Кому не бросалось сходство Гамлета с Орестом по основному рисунку их трагедий? Из французов Леконт де Лиль не был первым подражателем Эсхила, но едва ли его трагедия осталась не единственной по художественной независимости трагика.

Леконт де Лиль, конечно, считался с нашей измененной чувствительностью, а также новыми условиями театрального дела, но чопорность, риторика и жеманство, к которым издавна приучились французские зрители классических пьес, мало принимались им в расчет.

Пьеса состоит из двух частей, названных первая — «Клитемнестрой», а вторая — «Орестом». Декорация первой — наружный портик дворца Пелопидов. Массивная архитектура его конических и приземистых колонн без базы сразу же показывает, что мы вышли из пределов условного греко-римского портика старой классической сцены.

Чуть брезжит свет, и сцена вся полна Эринний. Это — богини мщения. Они большие, бледные, худые, в длинных белых платьях, и небрежно распущенные волосы их веют и треплются по лицам и спинам.

Солнце рассеивает странную толпу, а взамен ее приходит откуда-то из глубины сцены хор стариков с посохами. Здесь поэт, отдавший дань археологии, захотел идти уже своим путем. У Эсхила песни и медленные танцы стариков заполняли еще драму, и действие выступало из нее, лишь как выступает узор из экзотической колонны. Новый поэт дал решительное предпочтение слову перед музыкой, лицу — перед хоровым началом и акту — перед антрактом. А его пьеса прерывается лишь затем, чтобы дать зрителям полюбоваться фресками театральных лестниц.

Хор, как только он вступил на сцену, так по традиции делился на два полухория. Но все время затем старики оставались молчаливыми зрителями, и участие их к происходящему вокруг выражалось только мимически.

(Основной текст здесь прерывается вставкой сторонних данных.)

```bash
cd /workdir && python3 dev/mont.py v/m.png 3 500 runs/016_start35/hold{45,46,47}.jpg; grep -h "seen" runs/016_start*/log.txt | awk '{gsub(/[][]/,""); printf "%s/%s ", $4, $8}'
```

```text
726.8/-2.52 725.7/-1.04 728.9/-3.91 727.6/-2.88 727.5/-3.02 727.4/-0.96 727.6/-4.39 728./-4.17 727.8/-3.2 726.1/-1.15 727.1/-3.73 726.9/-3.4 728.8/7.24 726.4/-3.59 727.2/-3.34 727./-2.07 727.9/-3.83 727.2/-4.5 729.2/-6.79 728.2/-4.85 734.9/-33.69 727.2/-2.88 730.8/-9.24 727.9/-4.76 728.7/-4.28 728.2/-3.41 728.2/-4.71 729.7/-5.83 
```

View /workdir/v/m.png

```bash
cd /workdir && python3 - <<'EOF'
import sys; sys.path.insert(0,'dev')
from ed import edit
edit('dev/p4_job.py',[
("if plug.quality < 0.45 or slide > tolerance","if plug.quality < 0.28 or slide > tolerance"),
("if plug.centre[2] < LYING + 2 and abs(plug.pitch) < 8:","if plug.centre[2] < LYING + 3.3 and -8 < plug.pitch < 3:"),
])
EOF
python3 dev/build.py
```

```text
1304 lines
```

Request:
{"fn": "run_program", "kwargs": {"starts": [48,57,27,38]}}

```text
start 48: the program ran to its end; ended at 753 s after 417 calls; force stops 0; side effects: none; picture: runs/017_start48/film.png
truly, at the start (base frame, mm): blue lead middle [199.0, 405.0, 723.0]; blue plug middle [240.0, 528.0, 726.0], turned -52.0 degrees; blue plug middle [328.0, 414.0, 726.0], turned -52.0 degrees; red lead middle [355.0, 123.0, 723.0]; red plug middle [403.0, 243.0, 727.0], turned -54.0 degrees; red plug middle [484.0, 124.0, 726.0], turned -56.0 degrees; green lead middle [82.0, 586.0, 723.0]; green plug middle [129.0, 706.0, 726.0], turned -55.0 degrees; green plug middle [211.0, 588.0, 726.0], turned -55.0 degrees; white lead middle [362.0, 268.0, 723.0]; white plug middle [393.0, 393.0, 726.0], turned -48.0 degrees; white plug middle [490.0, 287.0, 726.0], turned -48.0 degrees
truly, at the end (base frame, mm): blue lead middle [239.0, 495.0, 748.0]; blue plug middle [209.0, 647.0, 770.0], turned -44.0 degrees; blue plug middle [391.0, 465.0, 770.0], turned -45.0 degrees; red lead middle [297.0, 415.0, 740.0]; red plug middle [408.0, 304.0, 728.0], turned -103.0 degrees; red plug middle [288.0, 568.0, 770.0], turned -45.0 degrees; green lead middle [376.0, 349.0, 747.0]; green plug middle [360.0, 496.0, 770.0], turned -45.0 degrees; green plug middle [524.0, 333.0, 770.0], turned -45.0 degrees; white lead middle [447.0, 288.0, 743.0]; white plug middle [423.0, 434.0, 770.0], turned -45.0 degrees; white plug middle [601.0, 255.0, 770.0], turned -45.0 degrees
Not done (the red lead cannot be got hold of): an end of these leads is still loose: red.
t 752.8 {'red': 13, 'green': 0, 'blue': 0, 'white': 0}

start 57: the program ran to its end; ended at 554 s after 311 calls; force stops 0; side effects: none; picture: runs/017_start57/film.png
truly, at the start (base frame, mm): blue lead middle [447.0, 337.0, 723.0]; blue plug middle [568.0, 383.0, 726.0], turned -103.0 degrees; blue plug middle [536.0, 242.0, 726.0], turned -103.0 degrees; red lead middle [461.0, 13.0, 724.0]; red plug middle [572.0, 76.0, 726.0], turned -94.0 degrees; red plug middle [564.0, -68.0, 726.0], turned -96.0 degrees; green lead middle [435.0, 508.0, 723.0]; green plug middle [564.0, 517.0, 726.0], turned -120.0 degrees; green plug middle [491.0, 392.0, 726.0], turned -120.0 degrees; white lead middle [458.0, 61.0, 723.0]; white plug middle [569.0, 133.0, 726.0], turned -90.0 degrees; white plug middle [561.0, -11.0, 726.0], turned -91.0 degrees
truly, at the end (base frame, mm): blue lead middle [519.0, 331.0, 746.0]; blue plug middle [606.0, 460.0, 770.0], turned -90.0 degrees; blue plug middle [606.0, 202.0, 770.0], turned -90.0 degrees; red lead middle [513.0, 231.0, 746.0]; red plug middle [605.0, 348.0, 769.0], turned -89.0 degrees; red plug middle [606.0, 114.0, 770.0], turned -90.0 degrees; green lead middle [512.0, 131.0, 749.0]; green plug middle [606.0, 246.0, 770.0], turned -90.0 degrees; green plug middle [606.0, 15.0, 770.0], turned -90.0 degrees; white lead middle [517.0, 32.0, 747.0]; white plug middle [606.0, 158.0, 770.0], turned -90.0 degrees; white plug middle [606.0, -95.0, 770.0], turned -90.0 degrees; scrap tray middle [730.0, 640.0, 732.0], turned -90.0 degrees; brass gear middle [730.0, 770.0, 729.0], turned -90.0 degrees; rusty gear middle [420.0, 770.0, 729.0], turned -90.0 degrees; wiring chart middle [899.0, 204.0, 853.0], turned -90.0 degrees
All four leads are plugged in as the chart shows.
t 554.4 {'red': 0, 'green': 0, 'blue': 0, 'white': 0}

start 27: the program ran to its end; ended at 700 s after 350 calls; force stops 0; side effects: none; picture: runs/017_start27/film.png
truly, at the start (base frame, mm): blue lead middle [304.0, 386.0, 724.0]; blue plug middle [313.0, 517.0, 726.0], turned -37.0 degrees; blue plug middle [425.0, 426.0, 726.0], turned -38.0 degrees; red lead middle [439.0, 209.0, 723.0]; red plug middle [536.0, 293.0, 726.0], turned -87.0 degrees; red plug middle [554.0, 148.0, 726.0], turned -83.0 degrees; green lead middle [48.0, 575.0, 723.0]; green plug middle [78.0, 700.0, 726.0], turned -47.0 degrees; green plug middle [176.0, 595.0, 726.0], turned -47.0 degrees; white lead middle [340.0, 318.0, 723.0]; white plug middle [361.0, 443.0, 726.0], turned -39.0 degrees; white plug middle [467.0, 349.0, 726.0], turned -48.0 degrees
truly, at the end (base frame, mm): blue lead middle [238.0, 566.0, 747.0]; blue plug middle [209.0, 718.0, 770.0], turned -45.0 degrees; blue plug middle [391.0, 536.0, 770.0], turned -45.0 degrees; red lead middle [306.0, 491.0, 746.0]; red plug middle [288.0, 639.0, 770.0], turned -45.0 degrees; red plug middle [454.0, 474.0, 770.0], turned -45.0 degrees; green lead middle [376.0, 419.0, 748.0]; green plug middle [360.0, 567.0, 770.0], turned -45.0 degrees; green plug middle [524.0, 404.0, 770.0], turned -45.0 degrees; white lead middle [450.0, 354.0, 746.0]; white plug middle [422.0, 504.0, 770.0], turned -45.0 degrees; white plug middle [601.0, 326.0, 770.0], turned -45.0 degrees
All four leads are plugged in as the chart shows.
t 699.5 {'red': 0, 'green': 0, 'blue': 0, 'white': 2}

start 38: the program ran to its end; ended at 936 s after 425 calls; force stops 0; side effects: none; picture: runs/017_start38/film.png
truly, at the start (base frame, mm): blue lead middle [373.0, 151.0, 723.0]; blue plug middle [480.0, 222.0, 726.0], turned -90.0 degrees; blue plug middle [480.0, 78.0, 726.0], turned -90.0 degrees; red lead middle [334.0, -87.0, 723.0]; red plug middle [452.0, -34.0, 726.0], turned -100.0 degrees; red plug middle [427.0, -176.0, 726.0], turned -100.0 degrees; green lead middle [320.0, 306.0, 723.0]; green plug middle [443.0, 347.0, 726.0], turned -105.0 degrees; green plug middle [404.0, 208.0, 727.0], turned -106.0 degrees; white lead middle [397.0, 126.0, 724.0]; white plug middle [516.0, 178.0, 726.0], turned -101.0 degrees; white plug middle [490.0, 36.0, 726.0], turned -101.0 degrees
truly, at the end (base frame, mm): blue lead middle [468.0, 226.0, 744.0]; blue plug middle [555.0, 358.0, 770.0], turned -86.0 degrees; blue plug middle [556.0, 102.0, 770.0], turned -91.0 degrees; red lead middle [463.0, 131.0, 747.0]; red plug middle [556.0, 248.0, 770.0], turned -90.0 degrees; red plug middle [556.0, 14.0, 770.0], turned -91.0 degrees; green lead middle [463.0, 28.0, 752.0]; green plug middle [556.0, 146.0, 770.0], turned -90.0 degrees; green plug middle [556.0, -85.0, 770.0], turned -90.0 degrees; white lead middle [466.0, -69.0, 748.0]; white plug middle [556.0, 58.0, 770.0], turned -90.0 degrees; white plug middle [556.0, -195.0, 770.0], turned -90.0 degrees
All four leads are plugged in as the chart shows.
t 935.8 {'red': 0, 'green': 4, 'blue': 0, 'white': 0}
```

Впрочем, отчасти за них должны были говорить резонеры Талтибий и Еврибат,[53] которых было тоже два — по числу полухорий.

У Эсхила начало действия еще до вступления хора — принадлежало ночному сторожу на вышке. В словах этого человека слышалась давняя и печальная усталость, которая тут же, впрочем, сменялась радостью от показавшегося вдали огонька.

Дело в том, что по условию аргосцы должны были, как только будет взята Троя, подать сигнал (в темноте огненный) на ближайший от них пункт, откуда, по заранее намеченному плану, знаки шли дальше, и в самое короткое время Илион сообщал радостную весть в Аргос, столицу Агамемнона.

Не таково начало новой драмы. Ее открывают резонеры, в которых тонкий художник сразу же намечает, однако, и различные типы людей. Один — Талтибий — обладает более живой фантазией и свободной речью, другой — Еврибат осторожнее и политичное.

Старики делятся между собой тревожными предчувствиями, сквозь которые просвечивает и их большое недовольство происходящим вокруг. Молитвы о возвращении царя и войска — вот их единственная поддержка.

Сцена прерывается дозорщиком, который возвещает о радостном сигнале. Но стариков трудно уверить, и если более живой Талтибий борется с невольно охватившей его радостью, то Еврибат благоразумно подыскивает объяснение ошибки. Между тем на сцену показывается Клитемнестра со свитой, и, знаком отпуская раба, подтверждает его известие. Лишняя черточка, вы скажете, это отпускание раба, пережиток античной сцены, где актер, игравший дозорщика, должен был успеть переодеться для роли Агамемнона, но художник мудро пользуется и этим пережитком. Да и точно, зачем в таком деле лишние уши, особенно рабские? Мало ли какое сорвется слово. А старики, ведь это — все свои, вельможи.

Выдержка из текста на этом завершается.